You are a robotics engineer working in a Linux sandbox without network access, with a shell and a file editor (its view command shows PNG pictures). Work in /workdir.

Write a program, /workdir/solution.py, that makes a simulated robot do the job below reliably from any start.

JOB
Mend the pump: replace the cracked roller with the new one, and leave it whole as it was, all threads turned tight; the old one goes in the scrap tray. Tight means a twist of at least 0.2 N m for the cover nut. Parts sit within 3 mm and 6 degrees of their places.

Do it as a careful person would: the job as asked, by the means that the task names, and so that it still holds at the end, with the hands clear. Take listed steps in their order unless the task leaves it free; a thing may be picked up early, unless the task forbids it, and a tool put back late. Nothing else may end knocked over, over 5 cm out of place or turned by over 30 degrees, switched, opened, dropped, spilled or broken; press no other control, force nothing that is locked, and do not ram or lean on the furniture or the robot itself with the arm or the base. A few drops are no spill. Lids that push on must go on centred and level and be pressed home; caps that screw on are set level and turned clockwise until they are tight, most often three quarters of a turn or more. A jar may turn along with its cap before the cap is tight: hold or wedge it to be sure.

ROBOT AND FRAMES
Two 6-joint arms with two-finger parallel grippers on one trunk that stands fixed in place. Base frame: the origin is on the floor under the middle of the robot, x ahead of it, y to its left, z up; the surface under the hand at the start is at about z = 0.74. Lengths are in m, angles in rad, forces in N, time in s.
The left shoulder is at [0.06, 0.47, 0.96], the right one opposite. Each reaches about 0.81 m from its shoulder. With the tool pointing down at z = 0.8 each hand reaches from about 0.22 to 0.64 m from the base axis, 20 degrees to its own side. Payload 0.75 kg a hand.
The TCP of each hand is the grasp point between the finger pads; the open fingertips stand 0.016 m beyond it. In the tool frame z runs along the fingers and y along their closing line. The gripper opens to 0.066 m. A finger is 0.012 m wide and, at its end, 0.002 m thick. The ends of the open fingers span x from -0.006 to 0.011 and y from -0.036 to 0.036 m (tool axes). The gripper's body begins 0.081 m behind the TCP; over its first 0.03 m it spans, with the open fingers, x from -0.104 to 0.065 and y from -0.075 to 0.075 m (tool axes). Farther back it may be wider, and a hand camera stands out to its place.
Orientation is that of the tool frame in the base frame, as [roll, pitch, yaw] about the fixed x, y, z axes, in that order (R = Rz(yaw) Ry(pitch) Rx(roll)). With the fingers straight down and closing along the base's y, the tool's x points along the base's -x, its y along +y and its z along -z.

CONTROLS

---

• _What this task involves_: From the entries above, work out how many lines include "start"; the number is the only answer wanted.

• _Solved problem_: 2